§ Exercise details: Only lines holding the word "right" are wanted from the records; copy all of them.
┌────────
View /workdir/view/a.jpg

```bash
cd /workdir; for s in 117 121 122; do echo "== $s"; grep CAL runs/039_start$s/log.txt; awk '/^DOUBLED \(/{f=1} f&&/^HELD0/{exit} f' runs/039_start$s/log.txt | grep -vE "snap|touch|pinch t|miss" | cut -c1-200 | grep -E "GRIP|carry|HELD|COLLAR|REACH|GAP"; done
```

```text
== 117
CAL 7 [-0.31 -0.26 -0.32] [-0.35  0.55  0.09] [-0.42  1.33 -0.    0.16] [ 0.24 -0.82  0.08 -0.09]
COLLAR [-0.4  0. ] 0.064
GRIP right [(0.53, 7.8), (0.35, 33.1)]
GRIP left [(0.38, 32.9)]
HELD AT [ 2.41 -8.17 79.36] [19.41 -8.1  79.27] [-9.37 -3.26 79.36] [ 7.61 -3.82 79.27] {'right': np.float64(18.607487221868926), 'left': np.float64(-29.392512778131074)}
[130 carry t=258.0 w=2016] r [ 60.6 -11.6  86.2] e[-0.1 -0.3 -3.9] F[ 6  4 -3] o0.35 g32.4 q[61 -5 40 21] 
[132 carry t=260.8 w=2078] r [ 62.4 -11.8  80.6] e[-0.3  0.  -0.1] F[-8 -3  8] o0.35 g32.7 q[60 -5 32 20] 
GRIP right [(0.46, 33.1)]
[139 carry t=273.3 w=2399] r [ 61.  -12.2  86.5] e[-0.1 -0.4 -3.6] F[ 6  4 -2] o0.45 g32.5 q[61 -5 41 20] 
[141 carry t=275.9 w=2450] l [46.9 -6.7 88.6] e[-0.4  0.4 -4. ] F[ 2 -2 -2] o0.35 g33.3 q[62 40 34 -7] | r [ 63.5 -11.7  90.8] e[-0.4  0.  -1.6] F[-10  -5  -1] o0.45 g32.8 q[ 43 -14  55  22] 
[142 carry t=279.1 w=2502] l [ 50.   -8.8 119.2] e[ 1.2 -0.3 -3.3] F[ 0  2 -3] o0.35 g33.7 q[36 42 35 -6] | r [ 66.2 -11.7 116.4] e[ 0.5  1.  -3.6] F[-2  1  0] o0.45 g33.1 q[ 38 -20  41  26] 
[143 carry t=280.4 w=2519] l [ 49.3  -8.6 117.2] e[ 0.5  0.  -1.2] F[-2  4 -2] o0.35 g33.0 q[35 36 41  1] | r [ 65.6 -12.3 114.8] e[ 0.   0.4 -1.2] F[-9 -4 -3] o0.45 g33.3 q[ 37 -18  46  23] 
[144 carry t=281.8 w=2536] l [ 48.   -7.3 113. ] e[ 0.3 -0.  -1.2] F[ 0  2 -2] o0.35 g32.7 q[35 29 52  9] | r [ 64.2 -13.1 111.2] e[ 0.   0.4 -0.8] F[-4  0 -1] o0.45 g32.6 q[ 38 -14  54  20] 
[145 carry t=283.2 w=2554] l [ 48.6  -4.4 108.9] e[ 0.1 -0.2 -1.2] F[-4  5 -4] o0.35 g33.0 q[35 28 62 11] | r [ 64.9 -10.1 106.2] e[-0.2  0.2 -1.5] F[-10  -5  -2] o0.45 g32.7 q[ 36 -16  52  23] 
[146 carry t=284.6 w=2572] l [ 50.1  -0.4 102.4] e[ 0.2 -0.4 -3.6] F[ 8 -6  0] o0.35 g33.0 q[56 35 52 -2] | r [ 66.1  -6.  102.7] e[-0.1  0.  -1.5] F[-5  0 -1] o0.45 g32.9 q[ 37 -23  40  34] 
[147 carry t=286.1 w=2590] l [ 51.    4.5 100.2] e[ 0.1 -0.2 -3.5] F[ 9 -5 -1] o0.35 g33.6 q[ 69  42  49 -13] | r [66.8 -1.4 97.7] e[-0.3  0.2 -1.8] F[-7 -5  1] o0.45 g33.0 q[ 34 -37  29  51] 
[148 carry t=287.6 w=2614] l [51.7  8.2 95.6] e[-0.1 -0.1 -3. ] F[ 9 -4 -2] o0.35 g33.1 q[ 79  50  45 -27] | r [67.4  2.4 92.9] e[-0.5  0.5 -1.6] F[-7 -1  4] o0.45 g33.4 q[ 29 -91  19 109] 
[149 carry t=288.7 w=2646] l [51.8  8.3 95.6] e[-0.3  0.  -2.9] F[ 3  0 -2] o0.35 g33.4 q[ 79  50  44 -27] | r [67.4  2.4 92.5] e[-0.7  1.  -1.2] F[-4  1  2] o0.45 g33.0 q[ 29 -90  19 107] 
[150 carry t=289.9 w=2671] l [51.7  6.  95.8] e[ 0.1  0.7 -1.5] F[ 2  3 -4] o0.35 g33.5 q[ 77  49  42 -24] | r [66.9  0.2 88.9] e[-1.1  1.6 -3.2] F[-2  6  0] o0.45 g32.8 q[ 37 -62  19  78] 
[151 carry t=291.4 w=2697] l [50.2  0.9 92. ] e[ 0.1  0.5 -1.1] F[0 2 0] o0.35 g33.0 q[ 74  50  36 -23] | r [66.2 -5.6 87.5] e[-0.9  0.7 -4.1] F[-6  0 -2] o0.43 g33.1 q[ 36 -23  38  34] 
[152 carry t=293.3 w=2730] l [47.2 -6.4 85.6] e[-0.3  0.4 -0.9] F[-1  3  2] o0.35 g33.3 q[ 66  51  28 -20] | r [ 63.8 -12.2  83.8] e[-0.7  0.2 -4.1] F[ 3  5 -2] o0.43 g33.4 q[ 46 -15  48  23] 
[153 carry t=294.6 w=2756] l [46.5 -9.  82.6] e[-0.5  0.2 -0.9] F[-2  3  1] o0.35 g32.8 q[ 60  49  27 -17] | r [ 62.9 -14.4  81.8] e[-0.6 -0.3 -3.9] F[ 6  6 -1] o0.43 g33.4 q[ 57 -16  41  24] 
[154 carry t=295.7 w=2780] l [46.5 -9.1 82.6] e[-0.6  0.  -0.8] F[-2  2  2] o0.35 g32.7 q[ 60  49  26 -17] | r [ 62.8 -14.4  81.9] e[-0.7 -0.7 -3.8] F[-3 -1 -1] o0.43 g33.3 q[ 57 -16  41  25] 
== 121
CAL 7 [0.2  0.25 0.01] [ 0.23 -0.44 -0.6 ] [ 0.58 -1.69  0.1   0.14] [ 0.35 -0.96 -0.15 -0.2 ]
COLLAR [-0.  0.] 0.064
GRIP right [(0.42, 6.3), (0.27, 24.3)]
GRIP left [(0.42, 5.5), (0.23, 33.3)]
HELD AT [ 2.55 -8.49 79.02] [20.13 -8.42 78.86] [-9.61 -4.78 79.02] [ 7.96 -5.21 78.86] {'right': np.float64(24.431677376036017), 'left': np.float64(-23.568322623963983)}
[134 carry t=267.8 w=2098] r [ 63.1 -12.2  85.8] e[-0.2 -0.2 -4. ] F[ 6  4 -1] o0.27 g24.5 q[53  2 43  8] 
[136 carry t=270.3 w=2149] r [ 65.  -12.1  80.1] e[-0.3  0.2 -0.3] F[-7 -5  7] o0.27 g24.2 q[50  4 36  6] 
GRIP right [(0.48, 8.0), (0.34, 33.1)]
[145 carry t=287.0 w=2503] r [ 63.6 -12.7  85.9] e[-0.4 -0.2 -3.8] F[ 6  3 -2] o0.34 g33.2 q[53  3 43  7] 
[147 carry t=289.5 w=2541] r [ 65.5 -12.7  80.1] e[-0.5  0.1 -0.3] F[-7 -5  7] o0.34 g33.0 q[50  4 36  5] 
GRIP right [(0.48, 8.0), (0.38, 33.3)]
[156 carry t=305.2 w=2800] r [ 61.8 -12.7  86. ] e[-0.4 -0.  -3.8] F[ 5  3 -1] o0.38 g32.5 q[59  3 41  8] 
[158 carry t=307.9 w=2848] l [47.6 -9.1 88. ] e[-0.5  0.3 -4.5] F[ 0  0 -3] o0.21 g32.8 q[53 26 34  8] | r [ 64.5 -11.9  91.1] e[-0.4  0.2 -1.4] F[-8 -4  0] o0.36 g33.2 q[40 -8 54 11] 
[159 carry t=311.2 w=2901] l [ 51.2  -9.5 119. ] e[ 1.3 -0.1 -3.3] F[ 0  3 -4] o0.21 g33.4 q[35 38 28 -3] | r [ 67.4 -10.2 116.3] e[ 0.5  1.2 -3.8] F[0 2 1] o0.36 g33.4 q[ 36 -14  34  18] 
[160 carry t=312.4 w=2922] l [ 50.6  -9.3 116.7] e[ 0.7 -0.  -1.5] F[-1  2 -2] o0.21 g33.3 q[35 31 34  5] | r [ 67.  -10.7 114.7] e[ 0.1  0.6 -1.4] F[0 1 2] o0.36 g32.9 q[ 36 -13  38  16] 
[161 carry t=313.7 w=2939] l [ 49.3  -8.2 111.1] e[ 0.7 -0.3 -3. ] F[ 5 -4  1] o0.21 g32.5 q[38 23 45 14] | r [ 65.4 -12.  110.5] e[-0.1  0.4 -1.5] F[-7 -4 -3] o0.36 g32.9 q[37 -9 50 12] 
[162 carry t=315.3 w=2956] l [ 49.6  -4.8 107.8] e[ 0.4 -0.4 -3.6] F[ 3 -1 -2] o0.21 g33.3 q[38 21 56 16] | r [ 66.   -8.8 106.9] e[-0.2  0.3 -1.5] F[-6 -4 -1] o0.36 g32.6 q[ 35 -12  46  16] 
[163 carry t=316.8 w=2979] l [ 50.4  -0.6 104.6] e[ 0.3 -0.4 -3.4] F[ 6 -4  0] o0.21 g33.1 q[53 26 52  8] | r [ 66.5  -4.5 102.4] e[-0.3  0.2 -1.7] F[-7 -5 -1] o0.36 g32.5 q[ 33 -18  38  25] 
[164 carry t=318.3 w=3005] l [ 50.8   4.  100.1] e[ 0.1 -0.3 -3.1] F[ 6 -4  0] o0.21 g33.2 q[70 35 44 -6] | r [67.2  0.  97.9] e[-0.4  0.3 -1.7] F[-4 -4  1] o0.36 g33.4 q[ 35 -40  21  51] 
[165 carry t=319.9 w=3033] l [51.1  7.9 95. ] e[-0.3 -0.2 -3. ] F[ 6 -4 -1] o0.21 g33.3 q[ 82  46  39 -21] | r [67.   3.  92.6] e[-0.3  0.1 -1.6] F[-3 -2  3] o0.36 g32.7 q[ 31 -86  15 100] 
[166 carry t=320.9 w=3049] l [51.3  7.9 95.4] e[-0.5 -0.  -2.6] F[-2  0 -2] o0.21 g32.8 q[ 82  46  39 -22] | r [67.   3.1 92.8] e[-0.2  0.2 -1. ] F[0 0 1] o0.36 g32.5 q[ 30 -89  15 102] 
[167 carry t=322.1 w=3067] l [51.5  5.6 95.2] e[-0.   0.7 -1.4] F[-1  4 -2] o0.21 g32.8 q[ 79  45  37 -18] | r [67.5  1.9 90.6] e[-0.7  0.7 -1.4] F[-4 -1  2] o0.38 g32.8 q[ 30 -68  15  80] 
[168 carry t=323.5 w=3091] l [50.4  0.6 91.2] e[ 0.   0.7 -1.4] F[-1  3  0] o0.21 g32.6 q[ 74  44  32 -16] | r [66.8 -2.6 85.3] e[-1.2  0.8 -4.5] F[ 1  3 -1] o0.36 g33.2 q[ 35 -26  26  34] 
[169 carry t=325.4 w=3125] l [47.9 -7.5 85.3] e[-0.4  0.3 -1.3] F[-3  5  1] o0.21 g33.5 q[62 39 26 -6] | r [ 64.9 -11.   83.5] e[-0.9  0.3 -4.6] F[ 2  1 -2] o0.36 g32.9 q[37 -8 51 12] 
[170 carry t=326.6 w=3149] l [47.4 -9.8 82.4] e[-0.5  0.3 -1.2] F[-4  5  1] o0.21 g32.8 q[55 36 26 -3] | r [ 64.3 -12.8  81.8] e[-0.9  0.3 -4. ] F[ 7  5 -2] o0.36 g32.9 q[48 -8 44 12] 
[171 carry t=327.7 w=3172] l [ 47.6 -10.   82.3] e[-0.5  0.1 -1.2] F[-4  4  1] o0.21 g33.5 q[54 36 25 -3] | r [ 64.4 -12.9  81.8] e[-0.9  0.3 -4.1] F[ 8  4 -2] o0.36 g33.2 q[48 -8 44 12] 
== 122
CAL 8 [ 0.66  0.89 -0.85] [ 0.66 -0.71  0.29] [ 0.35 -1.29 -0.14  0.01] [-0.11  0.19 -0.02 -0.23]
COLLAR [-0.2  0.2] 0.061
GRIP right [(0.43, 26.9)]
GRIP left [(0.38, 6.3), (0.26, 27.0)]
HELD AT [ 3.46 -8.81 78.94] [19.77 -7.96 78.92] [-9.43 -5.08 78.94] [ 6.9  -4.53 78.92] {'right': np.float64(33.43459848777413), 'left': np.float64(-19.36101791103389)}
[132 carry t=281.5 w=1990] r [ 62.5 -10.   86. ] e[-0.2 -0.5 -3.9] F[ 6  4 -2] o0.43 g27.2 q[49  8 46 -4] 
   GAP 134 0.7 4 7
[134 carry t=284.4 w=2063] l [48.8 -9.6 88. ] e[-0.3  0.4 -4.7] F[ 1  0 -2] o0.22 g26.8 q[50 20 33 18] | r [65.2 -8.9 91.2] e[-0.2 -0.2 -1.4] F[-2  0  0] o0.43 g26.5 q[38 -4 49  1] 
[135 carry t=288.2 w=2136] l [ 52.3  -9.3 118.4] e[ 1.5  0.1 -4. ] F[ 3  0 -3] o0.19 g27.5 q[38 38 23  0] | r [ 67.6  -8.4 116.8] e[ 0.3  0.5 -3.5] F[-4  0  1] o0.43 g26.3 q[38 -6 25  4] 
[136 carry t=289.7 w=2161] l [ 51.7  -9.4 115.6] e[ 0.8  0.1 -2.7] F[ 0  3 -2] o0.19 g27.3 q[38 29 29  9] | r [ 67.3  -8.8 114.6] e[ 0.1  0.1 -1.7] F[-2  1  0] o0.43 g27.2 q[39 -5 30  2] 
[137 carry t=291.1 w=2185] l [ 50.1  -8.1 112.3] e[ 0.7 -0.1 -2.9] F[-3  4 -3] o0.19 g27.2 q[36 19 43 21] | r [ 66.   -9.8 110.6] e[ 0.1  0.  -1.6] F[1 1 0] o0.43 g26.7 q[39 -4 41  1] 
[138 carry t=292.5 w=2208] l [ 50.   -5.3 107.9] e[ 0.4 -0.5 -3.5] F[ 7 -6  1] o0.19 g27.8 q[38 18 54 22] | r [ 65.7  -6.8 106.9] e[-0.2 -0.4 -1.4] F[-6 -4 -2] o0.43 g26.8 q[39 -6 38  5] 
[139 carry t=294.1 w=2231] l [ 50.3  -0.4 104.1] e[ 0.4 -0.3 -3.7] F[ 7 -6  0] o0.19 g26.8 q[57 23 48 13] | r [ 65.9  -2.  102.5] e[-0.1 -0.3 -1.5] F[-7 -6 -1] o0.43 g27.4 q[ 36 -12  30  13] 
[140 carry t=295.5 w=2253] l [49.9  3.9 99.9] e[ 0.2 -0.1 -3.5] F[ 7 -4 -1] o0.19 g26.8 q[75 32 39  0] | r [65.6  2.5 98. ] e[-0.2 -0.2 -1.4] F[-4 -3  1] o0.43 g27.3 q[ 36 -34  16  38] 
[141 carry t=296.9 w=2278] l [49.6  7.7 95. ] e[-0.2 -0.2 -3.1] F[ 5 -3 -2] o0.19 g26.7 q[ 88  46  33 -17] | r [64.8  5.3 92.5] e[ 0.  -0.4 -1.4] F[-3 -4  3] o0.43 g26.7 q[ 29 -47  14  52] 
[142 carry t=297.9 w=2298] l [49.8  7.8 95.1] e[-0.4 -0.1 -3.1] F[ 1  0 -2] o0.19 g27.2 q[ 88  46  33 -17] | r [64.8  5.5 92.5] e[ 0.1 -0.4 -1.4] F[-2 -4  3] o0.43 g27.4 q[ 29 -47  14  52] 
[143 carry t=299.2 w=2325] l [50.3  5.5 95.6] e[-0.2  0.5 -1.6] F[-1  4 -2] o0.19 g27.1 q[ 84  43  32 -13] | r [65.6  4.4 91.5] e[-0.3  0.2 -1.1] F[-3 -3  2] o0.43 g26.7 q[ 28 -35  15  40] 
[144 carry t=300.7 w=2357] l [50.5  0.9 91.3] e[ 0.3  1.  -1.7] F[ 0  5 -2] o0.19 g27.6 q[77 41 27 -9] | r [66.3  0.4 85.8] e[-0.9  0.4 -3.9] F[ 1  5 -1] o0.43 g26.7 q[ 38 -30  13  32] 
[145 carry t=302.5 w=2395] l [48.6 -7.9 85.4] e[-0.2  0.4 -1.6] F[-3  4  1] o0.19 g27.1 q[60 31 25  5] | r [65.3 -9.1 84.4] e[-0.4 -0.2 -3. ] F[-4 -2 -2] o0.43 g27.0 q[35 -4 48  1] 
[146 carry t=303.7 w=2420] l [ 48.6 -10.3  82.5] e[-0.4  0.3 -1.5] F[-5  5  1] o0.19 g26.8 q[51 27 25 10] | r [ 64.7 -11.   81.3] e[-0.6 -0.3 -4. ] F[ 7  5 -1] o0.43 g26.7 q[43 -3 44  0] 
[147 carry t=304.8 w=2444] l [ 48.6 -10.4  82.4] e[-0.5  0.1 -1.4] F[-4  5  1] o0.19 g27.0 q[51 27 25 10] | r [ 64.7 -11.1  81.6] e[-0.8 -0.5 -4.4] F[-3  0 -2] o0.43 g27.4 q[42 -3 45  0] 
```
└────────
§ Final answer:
GRIP right [(0.53, 7.8), (0.35, 33.1)]
HELD AT [ 2.41 -8.17 79.36] [19.41 -8.1  79.27] [-9.37 -3.26 79.36] [ 7.61 -3.82 79.27] {'right': np.float64(18.607487221868926), 'left': np.float64(-29.392512778131074)}
GRIP right [(0.46, 33.1)]
GRIP right [(0.42, 6.3), (0.27, 24.3)]
HELD AT [ 2.55 -8.49 79.02] [20.13 -8.42 78.86] [-9.61 -4.78 79.02] [ 7.96 -5.21 78.86] {'right': np.float64(24.431677376036017), 'left': np.float64(-23.568322623963983)}
GRIP right [(0.48, 8.0), (0.34, 33.1)]
GRIP right [(0.48, 8.0), (0.38, 33.3)]
GRIP right [(0.43, 26.9)]
HELD AT [ 3.46 -8.81 78.94] [19.77 -7.96 78.92] [-9.43 -5.08 78.94] [ 6.9  -4.53 78.92] {'right': np.float64(33.43459848777413), 'left': np.float64(-19.36101791103389)}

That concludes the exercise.